Claudius Ptolemy offers Galileo a foil with more scientific substance.  Ptolemy’s exposition of the geocentric world system in the unreadably complex Almagest is a surprisingly empirical and scientific work. Ptolemy’s system of deferents and epicycles is a compelling, mathematically precise, vision of the world. To refute it, Galileo works through a detailed analysis of the parallax of various celestial bodies and their distances from the Earth. The argument is technical and subtle. Writing before the great tectonic shift from Euclid to Descartes, Galileo’s mathematical reasoning tends towards geometry as well. Here he argues with Ptolemy on the latter’s home turf. A good edition that reproduces the figures is essential, as the characters lean on them as much as the reader. When a character references a table of astronomical data, Galileo’s language leads one to vividly imagine the characters sitting around a table passing papers to one another as they eat and drink.
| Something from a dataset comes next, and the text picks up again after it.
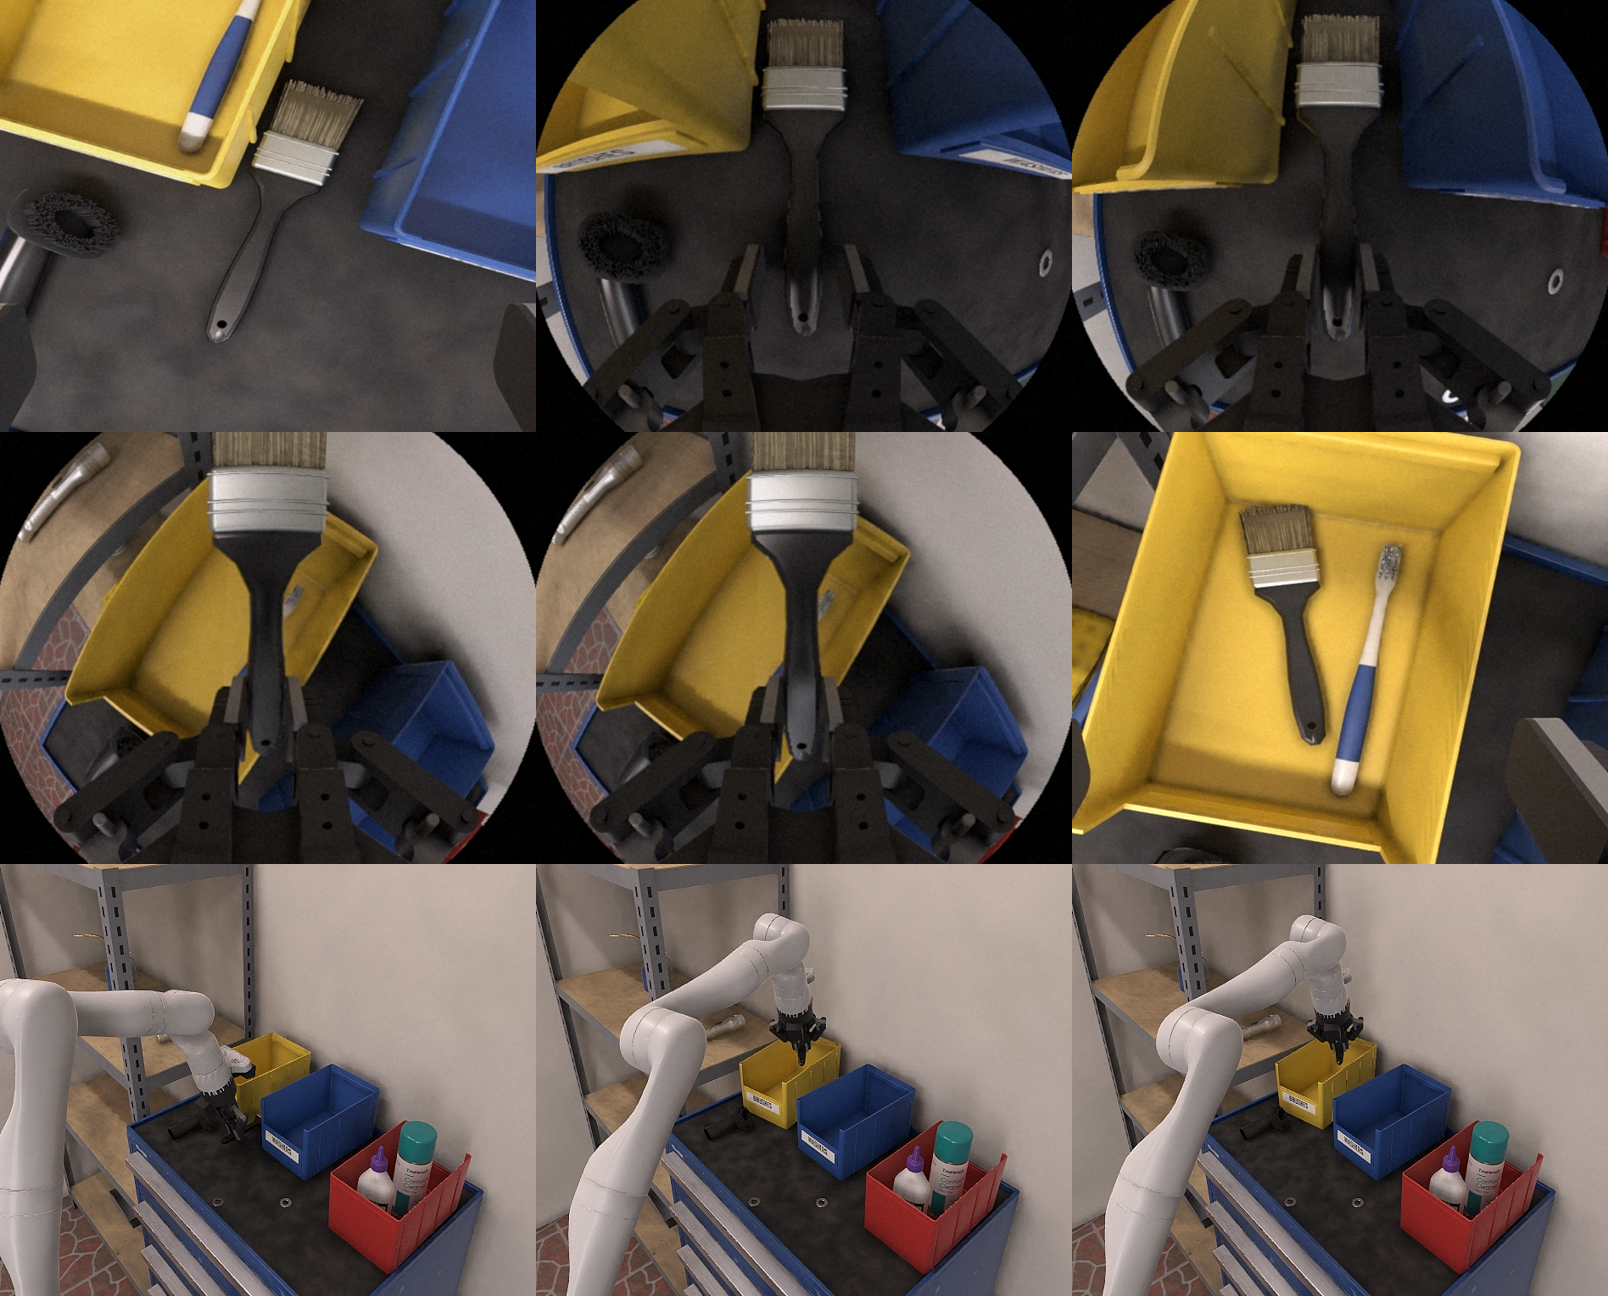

The third surprise nestled in the Dialogue is that it’s deeply unsatisfying. It’d be tempting to say that, having read Galileo’s dialogue, I can answer the question about how we know the Earth goes around the Sun. The truth, though, is that I’ve just replaced one authority with another. I haven’t observed the phases of Venus, and I haven’t observed the parallax of the fixed stars (much less of the planets) that would let me work out the celestial mechanics on my own. Even so, reading Galileo’s argument is valuable. When I trust his authority, it’s an authority that I understand a little better than before. It’s an authority that’s grounded in reason and argument that I can wrestle with and assess critically. But if I want to add to the conversation myself, take a stand along with Ptolemy and Galileo, I need to telescope-up and start looking at the stars.
Too often we treat science as an Athena, sprung full grown and clothed from the head of Zeus. We trust our predecessors when they say that the Earth orbits the Sun without understanding how they came to believe that. We belittle people who disagree without understanding the arguments that make us correct. It turns out that the story of scientific discovery is always messy, usually fascinating, often wildly contingent, and occasionally well told. Whenever we can grapple with not only the results of scientific inquiry, but also the story behind it, we should. In his preface to the Dialogue, Einstein writes that, “[t]he leitmotif which I recognize in Galileo’s work is the passionate fight against any kind of dogma based on authority.” Galileo would rue his fate; like Aristotle before him, he’s become an authority, chalky and dead. We can rescue him from that cruel fate by listening carefully to the scientific conversation and the adding our voices to the tumultous banter.
 See http://www.gallup.com/poll/3742/new-poll-gauges-americans-general-knowledge-levels.aspx
 An astute reader pointed out to me that I beg the question here, so ingrained is the heliocentric system in my mental picture of the universe.
 Galileo, The Dialogue, p. 131
 Ptolemy will be the subject of another post, I hope. He deserves far more credit as a scientist than we’re inclined to give him.